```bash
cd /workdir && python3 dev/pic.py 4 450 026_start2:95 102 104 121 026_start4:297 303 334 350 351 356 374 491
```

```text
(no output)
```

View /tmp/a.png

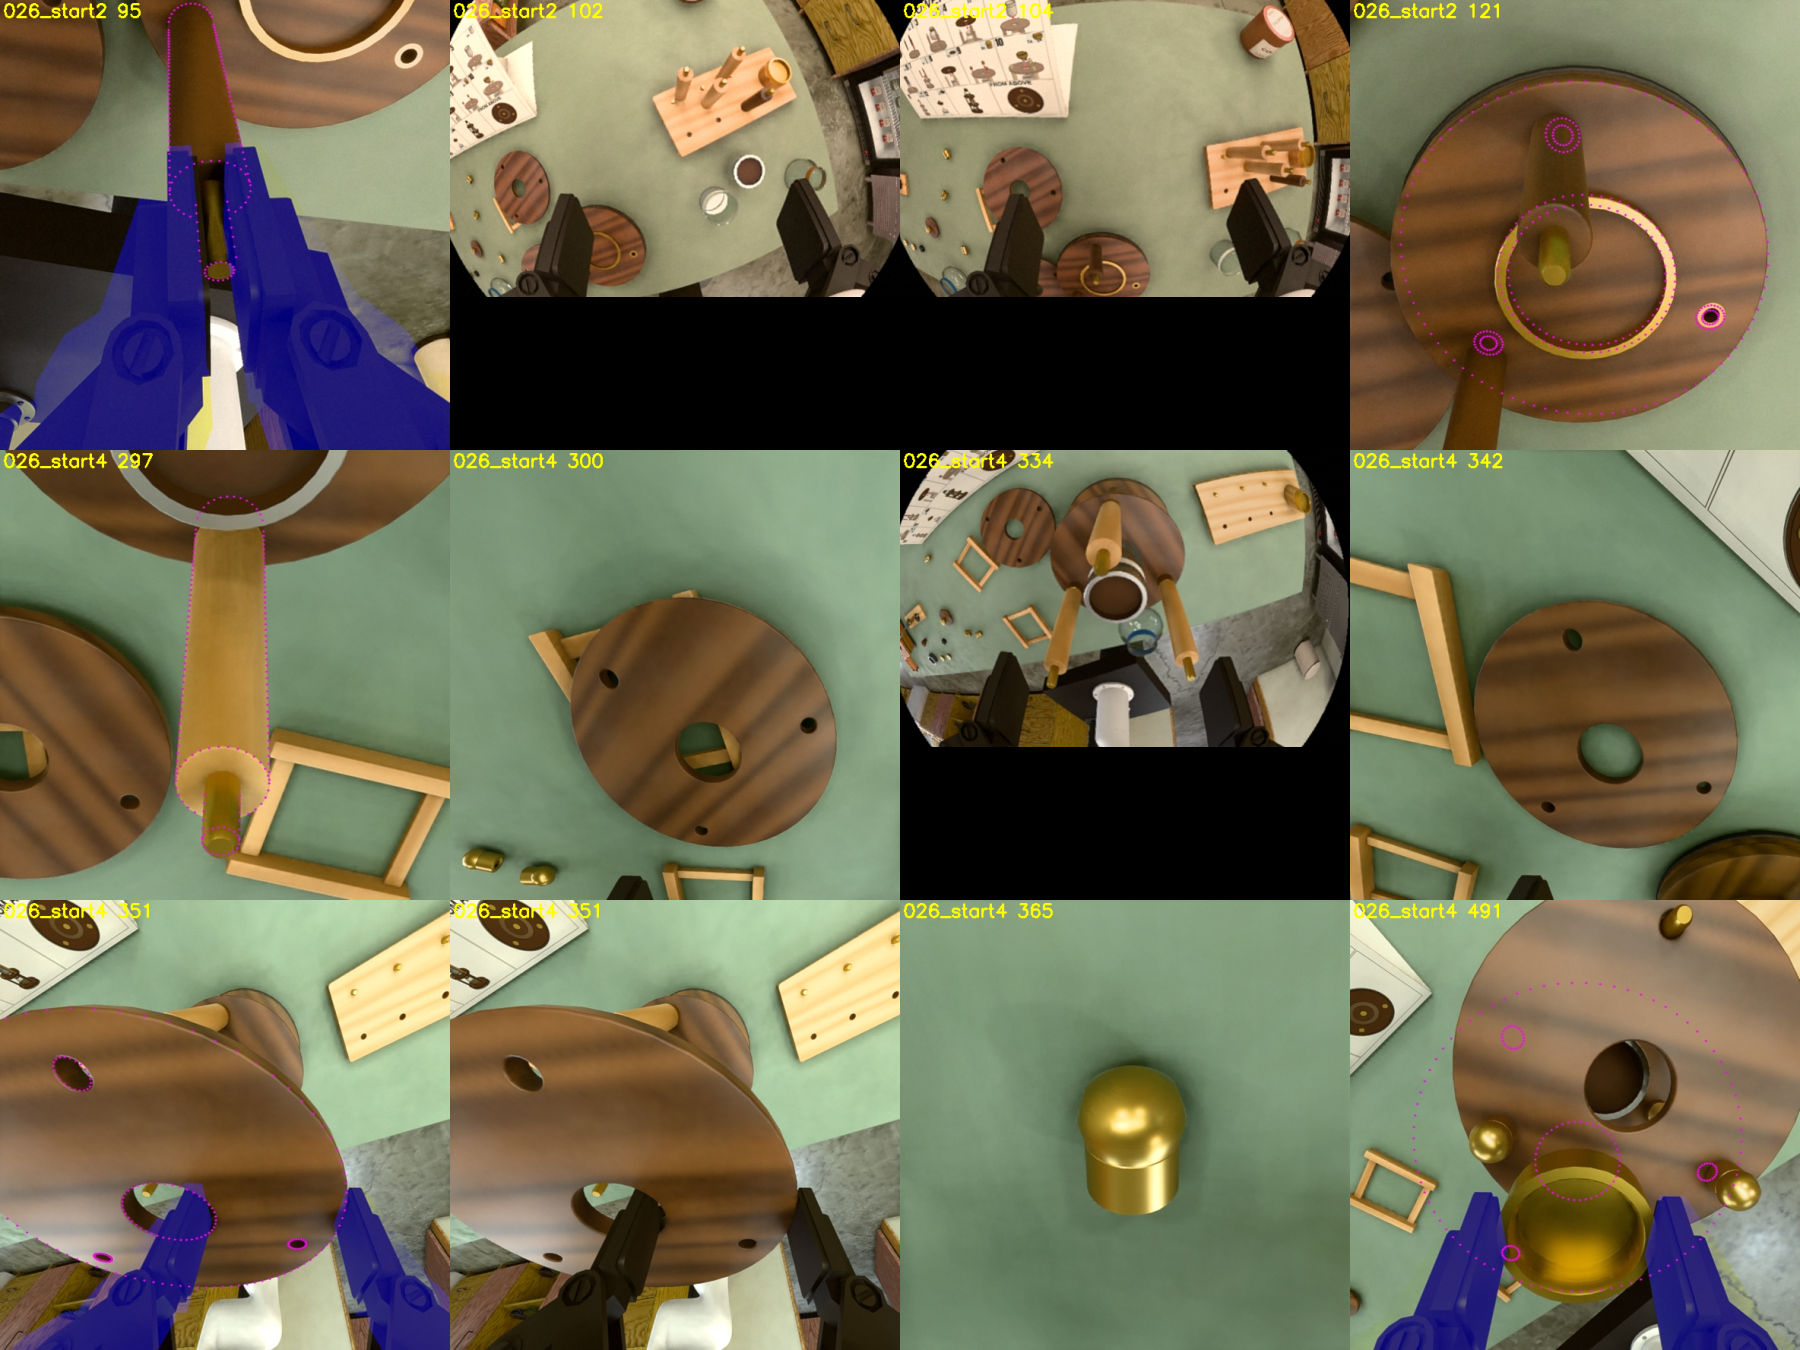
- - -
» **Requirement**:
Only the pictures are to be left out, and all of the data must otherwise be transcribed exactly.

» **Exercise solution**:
```bash
cd /workdir && python3 dev/pic.py 4 450 026_start2:95 102 104 121 026_start4:297 303 334 350 351 356 374 491
```

```text
(no output)
```

View /tmp/a.png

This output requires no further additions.